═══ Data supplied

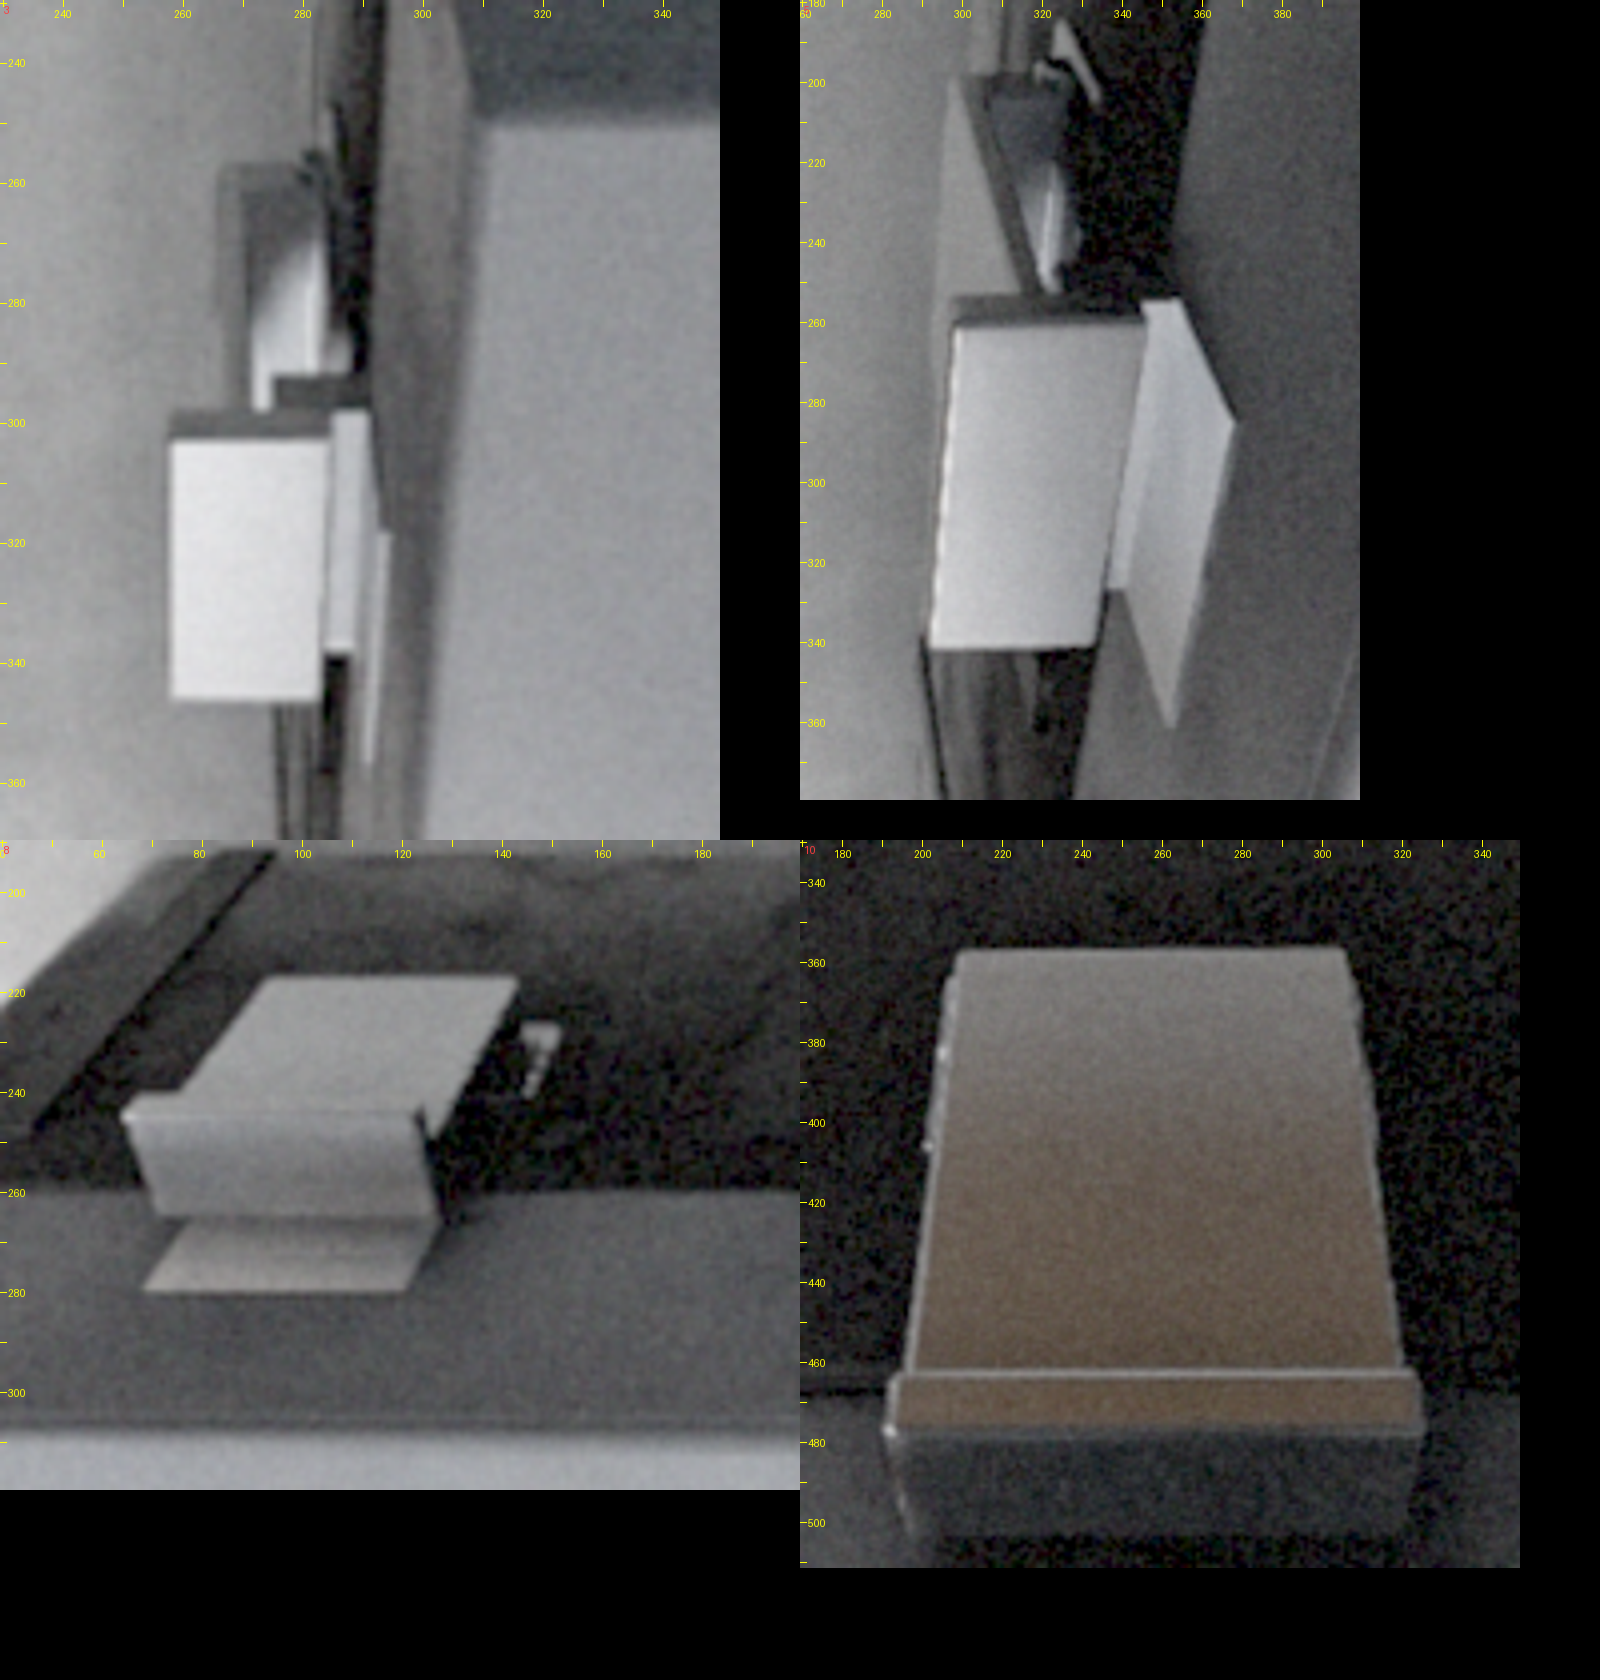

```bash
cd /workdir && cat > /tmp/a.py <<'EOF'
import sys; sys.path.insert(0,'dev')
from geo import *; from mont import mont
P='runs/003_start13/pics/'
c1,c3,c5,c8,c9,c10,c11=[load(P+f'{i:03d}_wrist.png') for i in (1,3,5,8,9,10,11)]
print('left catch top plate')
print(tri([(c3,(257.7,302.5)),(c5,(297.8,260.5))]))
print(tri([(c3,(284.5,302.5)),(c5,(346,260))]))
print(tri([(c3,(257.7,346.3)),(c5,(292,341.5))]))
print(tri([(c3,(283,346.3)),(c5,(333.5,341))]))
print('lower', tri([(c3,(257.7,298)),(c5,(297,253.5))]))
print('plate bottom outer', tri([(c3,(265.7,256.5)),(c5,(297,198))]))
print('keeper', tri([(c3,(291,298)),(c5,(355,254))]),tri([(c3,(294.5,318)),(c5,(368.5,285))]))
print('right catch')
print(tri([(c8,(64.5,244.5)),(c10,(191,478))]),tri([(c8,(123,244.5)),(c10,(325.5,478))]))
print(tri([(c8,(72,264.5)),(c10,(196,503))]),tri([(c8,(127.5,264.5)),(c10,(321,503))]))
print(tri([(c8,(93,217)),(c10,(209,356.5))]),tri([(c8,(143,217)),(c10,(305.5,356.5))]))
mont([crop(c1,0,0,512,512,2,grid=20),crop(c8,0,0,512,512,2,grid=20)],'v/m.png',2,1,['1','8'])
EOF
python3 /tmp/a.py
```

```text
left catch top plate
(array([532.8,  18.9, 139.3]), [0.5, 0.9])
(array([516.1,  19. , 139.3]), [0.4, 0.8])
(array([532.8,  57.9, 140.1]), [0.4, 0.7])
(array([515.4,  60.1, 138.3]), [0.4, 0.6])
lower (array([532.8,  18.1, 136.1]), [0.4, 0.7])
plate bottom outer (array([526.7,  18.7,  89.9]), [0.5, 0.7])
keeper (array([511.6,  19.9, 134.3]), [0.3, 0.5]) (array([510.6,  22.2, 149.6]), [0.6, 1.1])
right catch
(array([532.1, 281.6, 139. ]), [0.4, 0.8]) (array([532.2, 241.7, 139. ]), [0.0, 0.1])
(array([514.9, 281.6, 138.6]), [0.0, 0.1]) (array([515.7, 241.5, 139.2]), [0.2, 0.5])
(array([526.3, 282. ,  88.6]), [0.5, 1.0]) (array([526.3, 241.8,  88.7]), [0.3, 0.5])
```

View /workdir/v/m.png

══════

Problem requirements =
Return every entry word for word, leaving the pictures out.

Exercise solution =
```bash
cd /workdir && cat > /tmp/a.py <<'EOF'
import sys; sys.path.insert(0,'dev')
from geo import *; from mont import mont
P='runs/003_start13/pics/'
c1,c3,c5,c8,c9,c10,c11=[load(P+f'{i:03d}_wrist.png') for i in (1,3,5,8,9,10,11)]
print('left catch top plate')
print(tri([(c3,(257.7,302.5)),(c5,(297.8,260.5))]))
print(tri([(c3,(284.5,302.5)),(c5,(346,260))]))
print(tri([(c3,(257.7,346.3)),(c5,(292,341.5))]))
print(tri([(c3,(283,346.3)),(c5,(333.5,341))]))
print('lower', tri([(c3,(257.7,298)),(c5,(297,253.5))]))
print('plate bottom outer', tri([(c3,(265.7,256.5)),(c5,(297,198))]))
print('keeper', tri([(c3,(291,298)),(c5,(355,254))]),tri([(c3,(294.5,318)),(c5,(368.5,285))]))
print('right catch')
print(tri([(c8,(64.5,244.5)),(c10,(191,478))]),tri([(c8,(123,244.5)),(c10,(325.5,478))]))
print(tri([(c8,(72,264.5)),(c10,(196,503))]),tri([(c8,(127.5,264.5)),(c10,(321,503))]))
print(tri([(c8,(93,217)),(c10,(209,356.5))]),tri([(c8,(143,217)),(c10,(305.5,356.5))]))
mont([crop(c1,0,0,512,512,2,grid=20),crop(c8,0,0,512,512,2,grid=20)],'v/m.png',2,1,['1','8'])
EOF
python3 /tmp/a.py
```

```text
left catch top plate
(array([532.8,  18.9, 139.3]), [0.5, 0.9])
(array([516.1,  19. , 139.3]), [0.4, 0.8])
(array([532.8,  57.9, 140.1]), [0.4, 0.7])
(array([515.4,  60.1, 138.3]), [0.4, 0.6])
lower (array([532.8,  18.1, 136.1]), [0.4, 0.7])
plate bottom outer (array([526.7,  18.7,  89.9]), [0.5, 0.7])
keeper (array([511.6,  19.9, 134.3]), [0.3, 0.5]) (array([510.6,  22.2, 149.6]), [0.6, 1.1])
right catch
(array([532.1, 281.6, 139. ]), [0.4, 0.8]) (array([532.2, 241.7, 139. ]), [0.0, 0.1])
(array([514.9, 281.6, 138.6]), [0.0, 0.1]) (array([515.7, 241.5, 139.2]), [0.2, 0.5])
(array([526.3, 282. ,  88.6]), [0.5, 1.0]) (array([526.3, 241.8,  88.7]), [0.3, 0.5])
```

View /workdir/v/m.png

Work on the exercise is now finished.